Lawyers who represent debtors seeking protection from foreclosure in bankruptcy court suggest there are limits to how much scrutiny they can give to lender’s legal fees for foreclosure and for creditors’ bankruptcy filings such as proofs of claim. The test is whether the amounts seem reasonable.

“There’s a fairly standard amount for costs and a fairly standard amount for fees,” says Steven Kartzman of Mellinger, Sanders & Kartzman in Morris Plains. He objects when something is clearly out of line.

But when it comes to mistakes in charges set by law or rule, “I never found a case where I could say ‘these guys did it on purpose,’” Kartzman says.

Virginia Fortunato, an associate in the office of Mark Goldman in East Orange, says it’s often difficult to tell from filings by lenders’ lawyers in Chapter 13s whether fees and costs are for bankruptcy or foreclosure.

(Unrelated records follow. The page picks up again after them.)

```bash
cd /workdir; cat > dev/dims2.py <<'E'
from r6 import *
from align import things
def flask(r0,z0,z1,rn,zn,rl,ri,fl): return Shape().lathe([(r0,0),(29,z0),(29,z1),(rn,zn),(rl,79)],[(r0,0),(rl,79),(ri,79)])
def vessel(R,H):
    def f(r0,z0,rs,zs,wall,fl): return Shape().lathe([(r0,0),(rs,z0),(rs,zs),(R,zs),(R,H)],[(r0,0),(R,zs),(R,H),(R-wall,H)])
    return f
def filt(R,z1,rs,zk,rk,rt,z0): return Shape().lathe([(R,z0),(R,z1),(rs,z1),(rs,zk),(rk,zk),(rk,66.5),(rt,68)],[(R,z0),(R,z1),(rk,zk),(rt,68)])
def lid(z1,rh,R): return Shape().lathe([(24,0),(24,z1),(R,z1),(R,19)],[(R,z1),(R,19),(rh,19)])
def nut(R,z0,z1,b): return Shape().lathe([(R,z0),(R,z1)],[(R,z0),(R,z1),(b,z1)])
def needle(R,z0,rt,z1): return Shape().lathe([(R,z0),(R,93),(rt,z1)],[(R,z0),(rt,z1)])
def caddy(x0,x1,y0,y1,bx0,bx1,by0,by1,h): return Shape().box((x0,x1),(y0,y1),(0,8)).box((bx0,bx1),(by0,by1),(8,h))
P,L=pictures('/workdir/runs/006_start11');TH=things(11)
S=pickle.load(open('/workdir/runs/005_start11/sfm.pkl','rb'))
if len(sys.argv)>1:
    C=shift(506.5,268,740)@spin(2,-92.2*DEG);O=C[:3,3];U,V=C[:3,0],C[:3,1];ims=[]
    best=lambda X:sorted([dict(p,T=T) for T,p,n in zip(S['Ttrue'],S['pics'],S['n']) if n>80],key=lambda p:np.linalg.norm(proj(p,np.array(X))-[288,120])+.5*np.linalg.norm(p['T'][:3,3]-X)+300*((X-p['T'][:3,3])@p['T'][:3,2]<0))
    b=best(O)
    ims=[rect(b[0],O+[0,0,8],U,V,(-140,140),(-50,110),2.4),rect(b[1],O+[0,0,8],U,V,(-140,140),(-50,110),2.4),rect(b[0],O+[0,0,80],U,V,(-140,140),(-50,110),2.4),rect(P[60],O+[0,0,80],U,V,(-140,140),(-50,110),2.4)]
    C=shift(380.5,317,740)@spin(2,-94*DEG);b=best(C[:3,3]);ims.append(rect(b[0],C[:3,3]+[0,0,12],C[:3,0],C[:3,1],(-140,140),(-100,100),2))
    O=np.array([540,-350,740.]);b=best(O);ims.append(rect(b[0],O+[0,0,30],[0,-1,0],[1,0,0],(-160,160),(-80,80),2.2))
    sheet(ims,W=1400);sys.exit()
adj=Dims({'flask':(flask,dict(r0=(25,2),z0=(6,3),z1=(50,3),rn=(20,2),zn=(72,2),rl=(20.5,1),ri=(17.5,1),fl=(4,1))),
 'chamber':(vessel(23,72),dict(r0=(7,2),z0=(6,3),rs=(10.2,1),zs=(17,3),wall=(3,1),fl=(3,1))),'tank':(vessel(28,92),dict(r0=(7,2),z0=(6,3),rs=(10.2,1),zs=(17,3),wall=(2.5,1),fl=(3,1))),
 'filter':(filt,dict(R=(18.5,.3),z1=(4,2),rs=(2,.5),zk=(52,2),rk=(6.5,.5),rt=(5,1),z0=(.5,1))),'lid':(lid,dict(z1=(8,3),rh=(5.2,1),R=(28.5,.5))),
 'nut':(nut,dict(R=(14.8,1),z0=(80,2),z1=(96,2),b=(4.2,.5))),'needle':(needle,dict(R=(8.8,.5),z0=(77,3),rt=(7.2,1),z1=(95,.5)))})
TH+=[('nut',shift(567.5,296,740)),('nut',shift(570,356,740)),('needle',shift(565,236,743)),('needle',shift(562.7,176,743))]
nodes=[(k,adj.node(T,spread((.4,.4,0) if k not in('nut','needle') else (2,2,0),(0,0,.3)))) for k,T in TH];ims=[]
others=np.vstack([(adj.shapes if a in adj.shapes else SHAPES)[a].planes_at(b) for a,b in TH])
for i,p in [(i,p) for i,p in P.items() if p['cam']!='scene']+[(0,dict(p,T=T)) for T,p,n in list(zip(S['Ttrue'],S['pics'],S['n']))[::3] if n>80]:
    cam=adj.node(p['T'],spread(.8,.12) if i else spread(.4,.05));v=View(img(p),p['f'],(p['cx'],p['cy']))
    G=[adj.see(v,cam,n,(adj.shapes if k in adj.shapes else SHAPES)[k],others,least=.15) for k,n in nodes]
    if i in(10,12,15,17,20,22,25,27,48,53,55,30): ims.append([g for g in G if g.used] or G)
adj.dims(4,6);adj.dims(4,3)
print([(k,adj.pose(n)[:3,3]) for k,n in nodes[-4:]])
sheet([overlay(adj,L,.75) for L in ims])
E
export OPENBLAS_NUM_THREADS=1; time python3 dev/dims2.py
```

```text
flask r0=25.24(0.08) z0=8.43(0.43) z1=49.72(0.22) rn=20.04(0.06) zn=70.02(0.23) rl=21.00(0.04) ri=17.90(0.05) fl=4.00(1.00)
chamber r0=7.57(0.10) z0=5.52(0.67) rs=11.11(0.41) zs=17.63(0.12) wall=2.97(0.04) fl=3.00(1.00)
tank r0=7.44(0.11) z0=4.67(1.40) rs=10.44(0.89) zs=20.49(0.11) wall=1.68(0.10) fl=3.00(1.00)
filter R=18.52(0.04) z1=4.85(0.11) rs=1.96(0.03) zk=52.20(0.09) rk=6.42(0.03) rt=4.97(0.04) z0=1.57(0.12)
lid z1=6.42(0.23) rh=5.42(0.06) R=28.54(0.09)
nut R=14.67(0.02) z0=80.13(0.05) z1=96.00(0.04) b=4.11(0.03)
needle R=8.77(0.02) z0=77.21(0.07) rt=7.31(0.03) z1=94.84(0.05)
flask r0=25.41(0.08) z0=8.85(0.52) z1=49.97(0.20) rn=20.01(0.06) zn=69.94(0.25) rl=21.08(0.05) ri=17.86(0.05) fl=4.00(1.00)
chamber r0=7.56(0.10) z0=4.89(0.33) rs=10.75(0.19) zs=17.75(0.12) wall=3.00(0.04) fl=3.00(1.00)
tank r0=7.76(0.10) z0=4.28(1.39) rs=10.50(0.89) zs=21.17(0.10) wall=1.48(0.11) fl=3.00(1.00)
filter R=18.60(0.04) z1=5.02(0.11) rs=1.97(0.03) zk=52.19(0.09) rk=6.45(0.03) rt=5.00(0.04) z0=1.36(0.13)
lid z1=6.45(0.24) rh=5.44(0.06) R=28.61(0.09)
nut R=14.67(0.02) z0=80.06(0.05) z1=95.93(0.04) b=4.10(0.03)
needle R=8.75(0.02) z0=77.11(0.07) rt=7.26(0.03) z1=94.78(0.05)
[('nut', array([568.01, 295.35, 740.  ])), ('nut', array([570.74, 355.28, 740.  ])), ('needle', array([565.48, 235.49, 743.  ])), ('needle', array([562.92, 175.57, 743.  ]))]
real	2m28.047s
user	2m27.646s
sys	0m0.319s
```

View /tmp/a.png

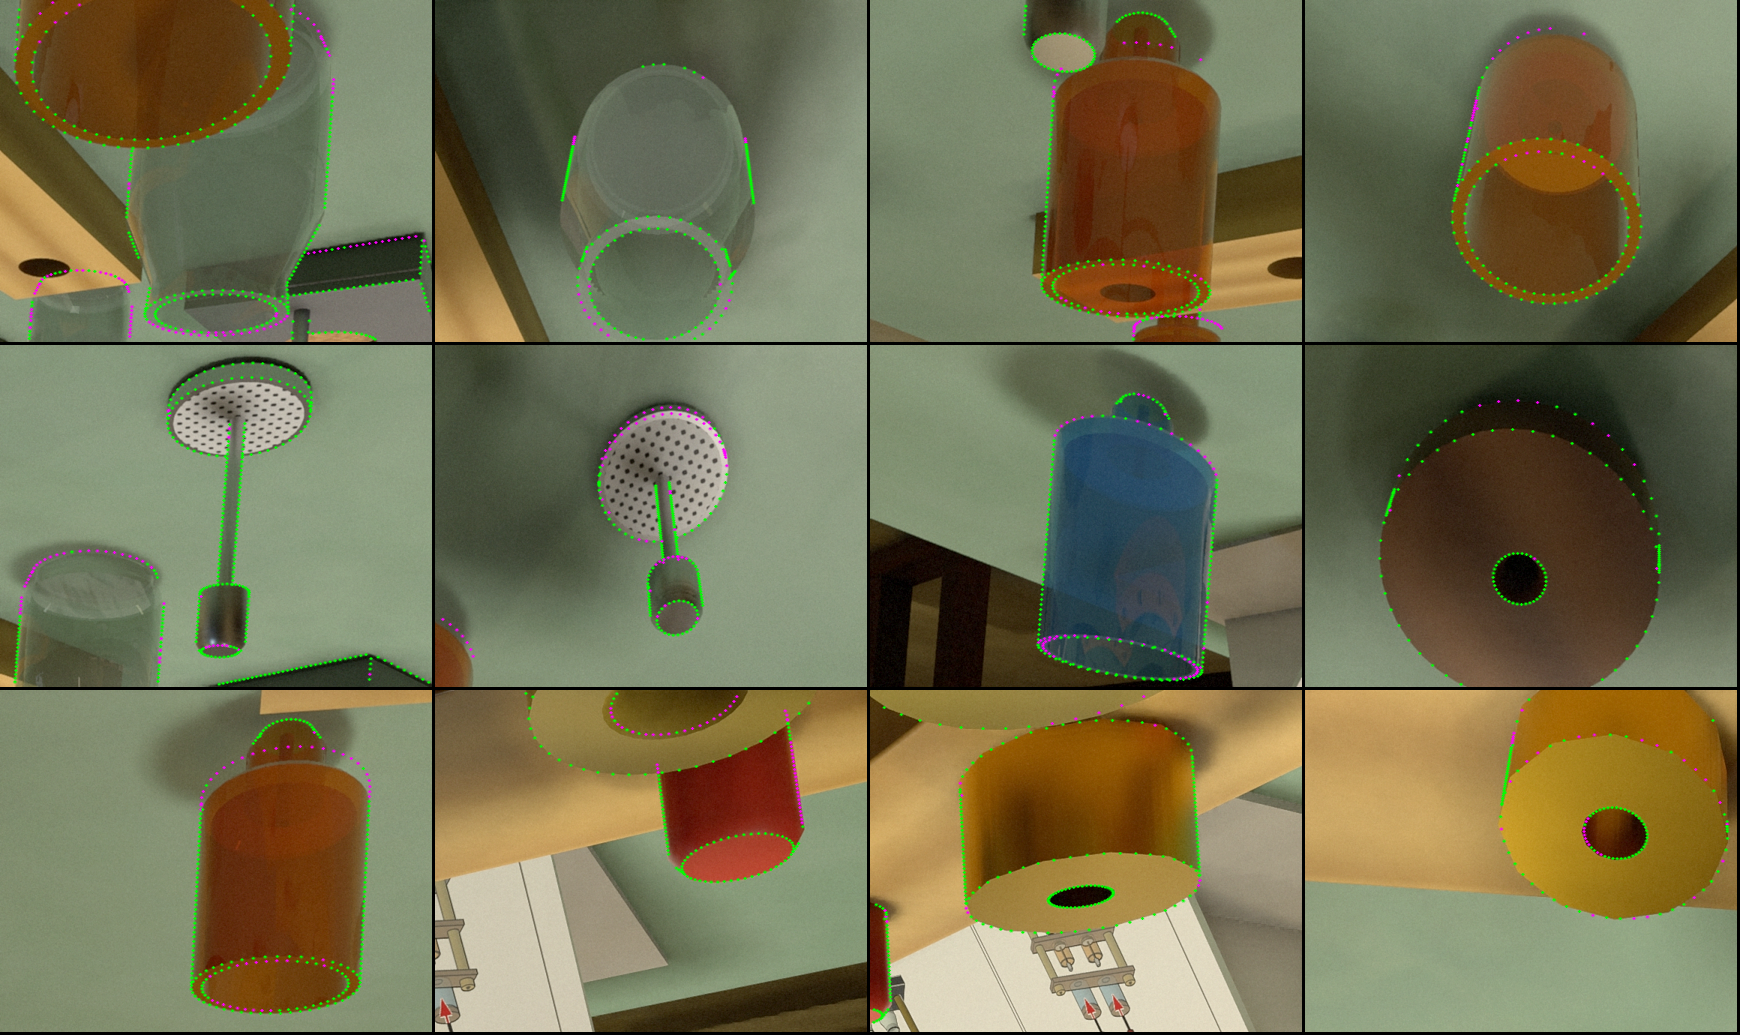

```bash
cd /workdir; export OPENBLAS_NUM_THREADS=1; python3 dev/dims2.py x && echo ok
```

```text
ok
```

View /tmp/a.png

Sometimes, firms will charge seemingly large amounts for inspections to ensure that the debtor is occupying a home that is subject to foreclosure, Fortunato says.

The charge can range from $10 to $125 for what is simply a “drive-by” inspection, she says. “What I tell attorneys for the mortgage company is, ‘Sign me up because I want the job of doing drive-bys for $100,’” she jokes.

Debtor’s attorneys must do a cost-benefit analysis before getting crazed about lenders’ legal fees, she says.

“One of the things we have to look at before we object to the foreclosure fees and nickel and dime them is whether it is beneficial to the debtor to pay us anywhere from $275 an hour to $325 an hour to object to a $25 fee,” she says.

Finally, there are foreclosure defendants who have no attorneys. These defendants are concentrating on keeping their homes, not on whether the legal fees are a few dollars too high, Adler says.

“If it’s two or three thousand and they get their house back, they’re happy,” he says.